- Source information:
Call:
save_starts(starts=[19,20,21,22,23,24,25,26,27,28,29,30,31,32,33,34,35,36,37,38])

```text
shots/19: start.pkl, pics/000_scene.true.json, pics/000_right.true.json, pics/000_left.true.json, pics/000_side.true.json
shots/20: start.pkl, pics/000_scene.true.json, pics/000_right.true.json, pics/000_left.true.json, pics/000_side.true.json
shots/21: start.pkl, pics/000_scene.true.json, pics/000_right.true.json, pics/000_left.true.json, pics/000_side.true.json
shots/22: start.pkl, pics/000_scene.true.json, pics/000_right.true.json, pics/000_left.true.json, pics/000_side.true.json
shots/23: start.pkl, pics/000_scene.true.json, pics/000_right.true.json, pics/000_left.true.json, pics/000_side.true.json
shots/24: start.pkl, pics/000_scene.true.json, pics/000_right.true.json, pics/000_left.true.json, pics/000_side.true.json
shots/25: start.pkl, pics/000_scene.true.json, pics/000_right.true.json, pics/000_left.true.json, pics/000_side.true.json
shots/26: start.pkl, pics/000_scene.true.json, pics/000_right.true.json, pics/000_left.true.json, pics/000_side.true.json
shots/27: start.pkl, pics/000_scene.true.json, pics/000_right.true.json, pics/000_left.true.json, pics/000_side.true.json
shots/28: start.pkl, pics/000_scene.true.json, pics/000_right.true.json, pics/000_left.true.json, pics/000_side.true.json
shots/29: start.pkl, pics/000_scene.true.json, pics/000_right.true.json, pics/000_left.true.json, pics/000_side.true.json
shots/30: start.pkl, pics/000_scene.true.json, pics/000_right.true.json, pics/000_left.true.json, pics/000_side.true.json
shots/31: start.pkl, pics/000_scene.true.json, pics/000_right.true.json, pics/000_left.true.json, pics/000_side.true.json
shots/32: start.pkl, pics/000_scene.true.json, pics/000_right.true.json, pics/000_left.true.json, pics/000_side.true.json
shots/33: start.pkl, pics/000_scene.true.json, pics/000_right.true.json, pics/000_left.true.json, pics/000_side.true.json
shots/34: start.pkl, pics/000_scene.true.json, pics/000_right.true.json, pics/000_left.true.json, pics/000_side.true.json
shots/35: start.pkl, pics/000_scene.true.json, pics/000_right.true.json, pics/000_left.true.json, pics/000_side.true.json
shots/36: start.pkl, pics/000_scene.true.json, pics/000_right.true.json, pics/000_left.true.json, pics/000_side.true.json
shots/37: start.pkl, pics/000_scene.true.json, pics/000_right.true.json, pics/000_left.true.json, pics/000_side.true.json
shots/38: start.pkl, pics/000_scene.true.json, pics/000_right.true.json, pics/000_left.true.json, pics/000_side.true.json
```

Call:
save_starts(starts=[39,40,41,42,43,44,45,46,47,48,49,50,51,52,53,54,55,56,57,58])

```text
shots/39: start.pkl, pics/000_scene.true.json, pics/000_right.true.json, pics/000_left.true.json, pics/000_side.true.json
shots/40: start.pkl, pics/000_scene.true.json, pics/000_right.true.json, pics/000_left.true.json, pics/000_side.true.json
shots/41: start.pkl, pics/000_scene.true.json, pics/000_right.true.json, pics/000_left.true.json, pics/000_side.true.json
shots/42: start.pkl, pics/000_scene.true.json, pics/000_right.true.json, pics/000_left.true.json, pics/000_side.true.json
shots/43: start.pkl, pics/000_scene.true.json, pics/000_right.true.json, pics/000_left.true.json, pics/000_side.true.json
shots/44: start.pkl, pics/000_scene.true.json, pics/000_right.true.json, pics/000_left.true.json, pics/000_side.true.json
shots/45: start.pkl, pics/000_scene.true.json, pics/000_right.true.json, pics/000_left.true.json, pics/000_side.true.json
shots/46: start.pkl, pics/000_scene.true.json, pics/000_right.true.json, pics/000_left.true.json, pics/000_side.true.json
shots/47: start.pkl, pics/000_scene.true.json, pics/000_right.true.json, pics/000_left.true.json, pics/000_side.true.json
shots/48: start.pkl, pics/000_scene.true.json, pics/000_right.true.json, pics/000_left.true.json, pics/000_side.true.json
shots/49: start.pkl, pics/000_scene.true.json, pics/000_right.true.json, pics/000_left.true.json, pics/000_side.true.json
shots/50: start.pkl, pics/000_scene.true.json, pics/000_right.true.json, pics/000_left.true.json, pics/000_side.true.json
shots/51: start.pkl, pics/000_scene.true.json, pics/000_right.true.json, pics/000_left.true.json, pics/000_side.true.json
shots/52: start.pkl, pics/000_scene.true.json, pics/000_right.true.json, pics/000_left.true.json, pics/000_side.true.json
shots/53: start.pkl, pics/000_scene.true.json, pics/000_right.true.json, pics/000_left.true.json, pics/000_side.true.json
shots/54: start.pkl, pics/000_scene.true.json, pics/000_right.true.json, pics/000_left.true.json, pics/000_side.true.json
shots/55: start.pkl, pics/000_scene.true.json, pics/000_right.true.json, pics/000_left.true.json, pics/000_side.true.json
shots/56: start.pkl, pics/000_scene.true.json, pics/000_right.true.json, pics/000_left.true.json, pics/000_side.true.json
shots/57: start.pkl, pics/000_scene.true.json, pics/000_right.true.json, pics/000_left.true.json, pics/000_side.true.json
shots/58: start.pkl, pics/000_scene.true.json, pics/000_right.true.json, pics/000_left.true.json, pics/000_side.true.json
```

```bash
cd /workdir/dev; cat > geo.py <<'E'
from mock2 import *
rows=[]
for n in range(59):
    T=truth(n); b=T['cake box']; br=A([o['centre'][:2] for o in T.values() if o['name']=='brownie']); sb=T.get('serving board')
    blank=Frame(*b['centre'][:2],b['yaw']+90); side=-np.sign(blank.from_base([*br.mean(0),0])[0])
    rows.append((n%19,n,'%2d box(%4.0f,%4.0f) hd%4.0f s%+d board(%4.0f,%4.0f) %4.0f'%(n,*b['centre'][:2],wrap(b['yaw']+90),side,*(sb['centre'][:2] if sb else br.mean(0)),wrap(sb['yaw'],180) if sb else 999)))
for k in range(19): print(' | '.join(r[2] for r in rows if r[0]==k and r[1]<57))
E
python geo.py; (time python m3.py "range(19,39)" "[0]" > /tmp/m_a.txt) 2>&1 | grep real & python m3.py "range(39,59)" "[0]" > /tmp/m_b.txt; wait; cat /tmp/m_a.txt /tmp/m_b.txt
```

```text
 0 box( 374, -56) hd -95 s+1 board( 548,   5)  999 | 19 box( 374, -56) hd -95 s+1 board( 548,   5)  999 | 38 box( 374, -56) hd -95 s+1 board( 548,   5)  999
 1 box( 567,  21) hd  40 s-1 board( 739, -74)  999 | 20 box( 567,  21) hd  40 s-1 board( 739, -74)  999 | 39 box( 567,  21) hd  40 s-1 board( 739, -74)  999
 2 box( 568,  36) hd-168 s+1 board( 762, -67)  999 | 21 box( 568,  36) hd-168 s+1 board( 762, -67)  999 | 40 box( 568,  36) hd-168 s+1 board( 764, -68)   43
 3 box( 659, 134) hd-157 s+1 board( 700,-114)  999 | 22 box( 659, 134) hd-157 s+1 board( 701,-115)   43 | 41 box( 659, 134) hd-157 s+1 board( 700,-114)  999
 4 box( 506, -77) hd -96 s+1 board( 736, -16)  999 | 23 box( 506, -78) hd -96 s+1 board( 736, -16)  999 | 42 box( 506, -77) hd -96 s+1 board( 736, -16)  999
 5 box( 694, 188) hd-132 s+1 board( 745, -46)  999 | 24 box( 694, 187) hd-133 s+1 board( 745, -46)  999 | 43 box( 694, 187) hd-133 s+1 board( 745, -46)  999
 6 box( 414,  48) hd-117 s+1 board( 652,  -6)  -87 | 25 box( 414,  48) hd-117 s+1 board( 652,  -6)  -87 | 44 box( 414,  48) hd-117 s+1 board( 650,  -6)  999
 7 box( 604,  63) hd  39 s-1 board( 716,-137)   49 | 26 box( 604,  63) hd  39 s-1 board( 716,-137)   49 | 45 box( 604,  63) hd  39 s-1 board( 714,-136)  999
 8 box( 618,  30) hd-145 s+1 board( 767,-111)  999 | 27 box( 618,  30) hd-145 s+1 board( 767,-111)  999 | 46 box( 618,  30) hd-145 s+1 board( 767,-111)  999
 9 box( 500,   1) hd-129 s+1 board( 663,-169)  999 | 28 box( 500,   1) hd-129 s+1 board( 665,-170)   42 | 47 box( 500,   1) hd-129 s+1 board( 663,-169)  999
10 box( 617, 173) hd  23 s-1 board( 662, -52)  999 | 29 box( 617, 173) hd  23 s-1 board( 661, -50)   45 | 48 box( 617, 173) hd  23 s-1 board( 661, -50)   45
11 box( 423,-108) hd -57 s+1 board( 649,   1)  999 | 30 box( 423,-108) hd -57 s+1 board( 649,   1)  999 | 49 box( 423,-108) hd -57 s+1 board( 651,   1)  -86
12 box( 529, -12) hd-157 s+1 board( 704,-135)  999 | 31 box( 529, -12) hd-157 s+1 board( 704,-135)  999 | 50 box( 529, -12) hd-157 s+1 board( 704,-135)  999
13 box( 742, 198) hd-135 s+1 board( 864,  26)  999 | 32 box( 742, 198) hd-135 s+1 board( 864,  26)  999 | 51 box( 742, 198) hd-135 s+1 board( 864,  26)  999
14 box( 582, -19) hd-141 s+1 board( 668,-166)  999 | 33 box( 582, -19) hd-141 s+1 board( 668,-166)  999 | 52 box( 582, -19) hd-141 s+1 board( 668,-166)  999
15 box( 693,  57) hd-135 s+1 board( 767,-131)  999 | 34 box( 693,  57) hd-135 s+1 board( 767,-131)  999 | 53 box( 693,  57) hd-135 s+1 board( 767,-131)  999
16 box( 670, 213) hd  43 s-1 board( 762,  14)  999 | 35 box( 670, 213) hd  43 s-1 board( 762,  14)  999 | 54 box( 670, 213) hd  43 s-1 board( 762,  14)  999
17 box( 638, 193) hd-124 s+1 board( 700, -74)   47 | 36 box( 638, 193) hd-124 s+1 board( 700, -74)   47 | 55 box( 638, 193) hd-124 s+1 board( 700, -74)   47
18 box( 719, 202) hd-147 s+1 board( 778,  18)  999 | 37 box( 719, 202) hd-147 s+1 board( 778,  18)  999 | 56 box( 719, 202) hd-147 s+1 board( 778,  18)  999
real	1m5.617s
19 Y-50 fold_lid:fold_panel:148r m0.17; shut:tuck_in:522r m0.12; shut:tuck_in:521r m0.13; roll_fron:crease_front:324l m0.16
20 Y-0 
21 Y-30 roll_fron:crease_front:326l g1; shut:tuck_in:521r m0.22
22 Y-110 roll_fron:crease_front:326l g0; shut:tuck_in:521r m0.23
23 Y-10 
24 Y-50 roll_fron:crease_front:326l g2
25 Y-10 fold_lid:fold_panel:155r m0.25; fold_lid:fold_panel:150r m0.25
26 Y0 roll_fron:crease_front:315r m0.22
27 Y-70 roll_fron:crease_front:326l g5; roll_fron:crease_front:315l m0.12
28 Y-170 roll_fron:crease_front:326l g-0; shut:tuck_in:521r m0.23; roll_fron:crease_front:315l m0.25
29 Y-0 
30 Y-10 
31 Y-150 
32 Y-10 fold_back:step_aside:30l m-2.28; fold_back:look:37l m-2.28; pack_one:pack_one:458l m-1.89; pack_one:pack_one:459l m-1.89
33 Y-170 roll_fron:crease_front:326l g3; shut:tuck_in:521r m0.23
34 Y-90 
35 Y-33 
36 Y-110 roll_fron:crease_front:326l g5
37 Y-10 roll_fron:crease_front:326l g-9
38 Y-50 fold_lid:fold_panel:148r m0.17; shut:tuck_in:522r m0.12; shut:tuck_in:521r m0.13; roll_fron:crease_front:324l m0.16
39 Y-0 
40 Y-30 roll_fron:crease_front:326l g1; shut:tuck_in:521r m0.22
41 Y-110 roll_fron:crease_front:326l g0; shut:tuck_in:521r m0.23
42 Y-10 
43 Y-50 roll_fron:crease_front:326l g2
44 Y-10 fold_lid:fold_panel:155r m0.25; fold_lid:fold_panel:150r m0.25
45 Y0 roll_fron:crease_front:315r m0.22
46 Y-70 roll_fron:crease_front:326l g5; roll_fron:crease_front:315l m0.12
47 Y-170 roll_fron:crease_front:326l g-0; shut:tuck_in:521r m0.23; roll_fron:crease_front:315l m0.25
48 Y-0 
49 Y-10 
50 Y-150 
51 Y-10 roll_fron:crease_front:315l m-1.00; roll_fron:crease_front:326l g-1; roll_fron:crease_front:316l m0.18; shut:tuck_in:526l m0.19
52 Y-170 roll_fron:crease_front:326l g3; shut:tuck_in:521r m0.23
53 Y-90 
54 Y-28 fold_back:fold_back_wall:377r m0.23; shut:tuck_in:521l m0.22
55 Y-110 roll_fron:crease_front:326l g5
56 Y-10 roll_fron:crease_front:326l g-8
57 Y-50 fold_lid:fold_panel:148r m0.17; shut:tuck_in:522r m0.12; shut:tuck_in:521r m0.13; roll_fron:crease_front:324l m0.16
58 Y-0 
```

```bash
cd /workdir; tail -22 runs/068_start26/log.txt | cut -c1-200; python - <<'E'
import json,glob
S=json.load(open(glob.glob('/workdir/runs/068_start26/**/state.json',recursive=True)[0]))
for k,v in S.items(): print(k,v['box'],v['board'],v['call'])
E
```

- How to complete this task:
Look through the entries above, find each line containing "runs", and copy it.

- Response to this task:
cd /workdir; tail -22 runs/068_start26/log.txt | cut -c1-200; python - <<'E'
S=json.load(open(glob.glob('/workdir/runs/068_start26/**/state.json',recursive=True)[0]))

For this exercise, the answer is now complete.